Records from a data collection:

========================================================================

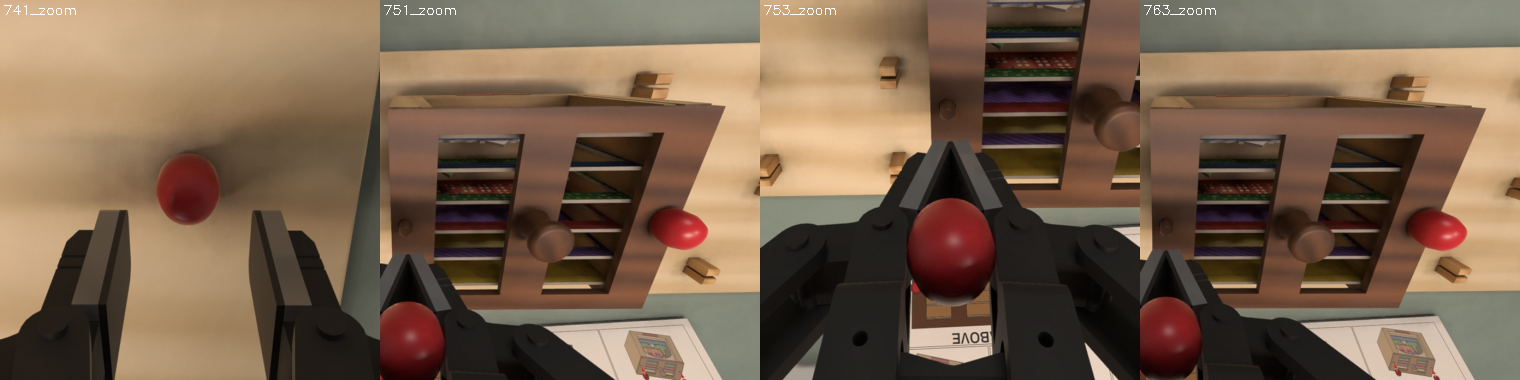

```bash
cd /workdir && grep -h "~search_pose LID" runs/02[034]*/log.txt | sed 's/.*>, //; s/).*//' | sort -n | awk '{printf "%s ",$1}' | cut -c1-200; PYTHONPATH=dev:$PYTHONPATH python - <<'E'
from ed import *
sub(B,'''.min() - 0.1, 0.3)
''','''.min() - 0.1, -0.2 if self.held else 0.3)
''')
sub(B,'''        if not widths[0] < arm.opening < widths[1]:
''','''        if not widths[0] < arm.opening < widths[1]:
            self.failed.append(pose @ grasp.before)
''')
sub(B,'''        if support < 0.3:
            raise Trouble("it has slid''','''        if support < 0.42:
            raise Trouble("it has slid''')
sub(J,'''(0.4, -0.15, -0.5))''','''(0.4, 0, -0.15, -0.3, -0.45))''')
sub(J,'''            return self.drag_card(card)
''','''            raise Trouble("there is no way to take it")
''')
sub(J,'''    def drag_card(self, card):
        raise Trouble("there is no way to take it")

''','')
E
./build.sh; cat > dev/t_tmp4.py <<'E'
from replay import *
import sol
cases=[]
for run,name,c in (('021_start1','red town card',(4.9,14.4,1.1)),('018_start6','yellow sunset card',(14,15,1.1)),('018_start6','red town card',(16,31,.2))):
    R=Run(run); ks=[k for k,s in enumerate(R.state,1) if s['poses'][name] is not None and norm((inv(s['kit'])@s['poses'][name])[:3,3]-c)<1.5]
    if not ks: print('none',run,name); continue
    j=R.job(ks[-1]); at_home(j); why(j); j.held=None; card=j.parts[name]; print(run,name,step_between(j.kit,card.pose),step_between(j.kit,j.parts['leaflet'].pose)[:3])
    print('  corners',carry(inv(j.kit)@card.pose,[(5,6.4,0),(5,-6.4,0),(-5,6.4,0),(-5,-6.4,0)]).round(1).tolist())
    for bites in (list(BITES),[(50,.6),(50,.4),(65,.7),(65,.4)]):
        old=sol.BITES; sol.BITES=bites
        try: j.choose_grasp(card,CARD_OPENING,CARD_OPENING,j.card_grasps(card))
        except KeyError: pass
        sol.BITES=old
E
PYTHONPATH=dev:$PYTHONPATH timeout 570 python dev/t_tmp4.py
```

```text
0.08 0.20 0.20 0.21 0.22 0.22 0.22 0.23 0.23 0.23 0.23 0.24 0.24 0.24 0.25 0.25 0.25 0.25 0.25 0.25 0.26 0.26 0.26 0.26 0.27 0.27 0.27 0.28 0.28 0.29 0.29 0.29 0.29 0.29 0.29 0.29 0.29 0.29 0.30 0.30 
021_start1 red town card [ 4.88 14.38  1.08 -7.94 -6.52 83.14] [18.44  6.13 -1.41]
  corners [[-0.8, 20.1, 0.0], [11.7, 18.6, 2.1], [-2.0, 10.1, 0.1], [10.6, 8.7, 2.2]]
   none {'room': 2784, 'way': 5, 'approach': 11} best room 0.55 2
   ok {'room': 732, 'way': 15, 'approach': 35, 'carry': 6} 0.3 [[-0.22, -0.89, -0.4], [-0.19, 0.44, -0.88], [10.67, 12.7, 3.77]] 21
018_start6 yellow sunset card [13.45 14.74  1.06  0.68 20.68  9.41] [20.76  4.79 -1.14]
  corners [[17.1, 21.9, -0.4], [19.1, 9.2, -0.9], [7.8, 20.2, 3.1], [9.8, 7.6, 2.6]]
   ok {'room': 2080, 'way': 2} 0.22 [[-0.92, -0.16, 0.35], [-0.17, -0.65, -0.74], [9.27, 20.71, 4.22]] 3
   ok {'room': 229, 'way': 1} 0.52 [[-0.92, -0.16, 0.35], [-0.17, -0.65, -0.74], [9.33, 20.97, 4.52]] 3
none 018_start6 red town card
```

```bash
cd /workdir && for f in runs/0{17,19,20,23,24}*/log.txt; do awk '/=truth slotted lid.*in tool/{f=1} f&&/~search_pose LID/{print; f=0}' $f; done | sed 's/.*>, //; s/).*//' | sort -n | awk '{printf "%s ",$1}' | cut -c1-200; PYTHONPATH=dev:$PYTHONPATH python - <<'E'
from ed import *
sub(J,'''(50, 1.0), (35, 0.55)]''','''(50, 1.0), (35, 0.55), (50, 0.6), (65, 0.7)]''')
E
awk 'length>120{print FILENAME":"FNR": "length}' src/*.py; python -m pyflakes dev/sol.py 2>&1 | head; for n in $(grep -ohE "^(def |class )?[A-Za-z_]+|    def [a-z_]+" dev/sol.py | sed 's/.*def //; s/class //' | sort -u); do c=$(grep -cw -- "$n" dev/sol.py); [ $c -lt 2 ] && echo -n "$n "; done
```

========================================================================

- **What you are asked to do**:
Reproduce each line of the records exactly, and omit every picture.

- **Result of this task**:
```bash
cd /workdir && grep -h "~search_pose LID" runs/02[034]*/log.txt | sed 's/.*>, //; s/).*//' | sort -n | awk '{printf "%s ",$1}' | cut -c1-200; PYTHONPATH=dev:$PYTHONPATH python - <<'E'
from ed import *
sub(B,'''.min() - 0.1, 0.3)
''','''.min() - 0.1, -0.2 if self.held else 0.3)
''')
sub(B,'''        if not widths[0] < arm.opening < widths[1]:
''','''        if not widths[0] < arm.opening < widths[1]:
            self.failed.append(pose @ grasp.before)
''')
sub(B,'''        if support < 0.3:
            raise Trouble("it has slid''','''        if support < 0.42:
            raise Trouble("it has slid''')
sub(J,'''(0.4, -0.15, -0.5))''','''(0.4, 0, -0.15, -0.3, -0.45))''')
sub(J,'''            return self.drag_card(card)
''','''            raise Trouble("there is no way to take it")
''')
sub(J,'''    def drag_card(self, card):
        raise Trouble("there is no way to take it")

''','')
E
./build.sh; cat > dev/t_tmp4.py <<'E'
from replay import *
import sol
cases=[]
for run,name,c in (('021_start1','red town card',(4.9,14.4,1.1)),('018_start6','yellow sunset card',(14,15,1.1)),('018_start6','red town card',(16,31,.2))):
    R=Run(run); ks=[k for k,s in enumerate(R.state,1) if s['poses'][name] is not None and norm((inv(s['kit'])@s['poses'][name])[:3,3]-c)<1.5]
    if not ks: print('none',run,name); continue
    j=R.job(ks[-1]); at_home(j); why(j); j.held=None; card=j.parts[name]; print(run,name,step_between(j.kit,card.pose),step_between(j.kit,j.parts['leaflet'].pose)[:3])
    print('  corners',carry(inv(j.kit)@card.pose,[(5,6.4,0),(5,-6.4,0),(-5,6.4,0),(-5,-6.4,0)]).round(1).tolist())
    for bites in (list(BITES),[(50,.6),(50,.4),(65,.7),(65,.4)]):
        old=sol.BITES; sol.BITES=bites
        try: j.choose_grasp(card,CARD_OPENING,CARD_OPENING,j.card_grasps(card))
        except KeyError: pass
        sol.BITES=old
E
PYTHONPATH=dev:$PYTHONPATH timeout 570 python dev/t_tmp4.py
```

```text
0.08 0.20 0.20 0.21 0.22 0.22 0.22 0.23 0.23 0.23 0.23 0.24 0.24 0.24 0.25 0.25 0.25 0.25 0.25 0.25 0.26 0.26 0.26 0.26 0.27 0.27 0.27 0.28 0.28 0.29 0.29 0.29 0.29 0.29 0.29 0.29 0.29 0.29 0.30 0.30 
021_start1 red town card [ 4.88 14.38  1.08 -7.94 -6.52 83.14] [18.44  6.13 -1.41]
  corners [[-0.8, 20.1, 0.0], [11.7, 18.6, 2.1], [-2.0, 10.1, 0.1], [10.6, 8.7, 2.2]]
   none {'room': 2784, 'way': 5, 'approach': 11} best room 0.55 2
   ok {'room': 732, 'way': 15, 'approach': 35, 'carry': 6} 0.3 [[-0.22, -0.89, -0.4], [-0.19, 0.44, -0.88], [10.67, 12.7, 3.77]] 21
018_start6 yellow sunset card [13.45 14.74  1.06  0.68 20.68  9.41] [20.76  4.79 -1.14]
  corners [[17.1, 21.9, -0.4], [19.1, 9.2, -0.9], [7.8, 20.2, 3.1], [9.8, 7.6, 2.6]]
   ok {'room': 2080, 'way': 2} 0.22 [[-0.92, -0.16, 0.35], [-0.17, -0.65, -0.74], [9.27, 20.71, 4.22]] 3
   ok {'room': 229, 'way': 1} 0.52 [[-0.92, -0.16, 0.35], [-0.17, -0.65, -0.74], [9.33, 20.97, 4.52]] 3
none 018_start6 red town card
```

```bash
cd /workdir && for f in runs/0{17,19,20,23,24}*/log.txt; do awk '/=truth slotted lid.*in tool/{f=1} f&&/~search_pose LID/{print; f=0}' $f; done | sed 's/.*>, //; s/).*//' | sort -n | awk '{printf "%s ",$1}' | cut -c1-200; PYTHONPATH=dev:$PYTHONPATH python - <<'E'
from ed import *
sub(J,'''(50, 1.0), (35, 0.55)]''','''(50, 1.0), (35, 0.55), (50, 0.6), (65, 0.7)]''')
E
awk 'length>120{print FILENAME":"FNR": "length}' src/*.py; python -m pyflakes dev/sol.py 2>&1 | head; for n in $(grep -ohE "^(def |class )?[A-Za-z_]+|    def [a-z_]+" dev/sol.py | sed 's/.*def //; s/class //' | sort -u); do c=$(grep -cw -- "$n" dev/sol.py); [ $c -lt 2 ] && echo -n "$n "; done
```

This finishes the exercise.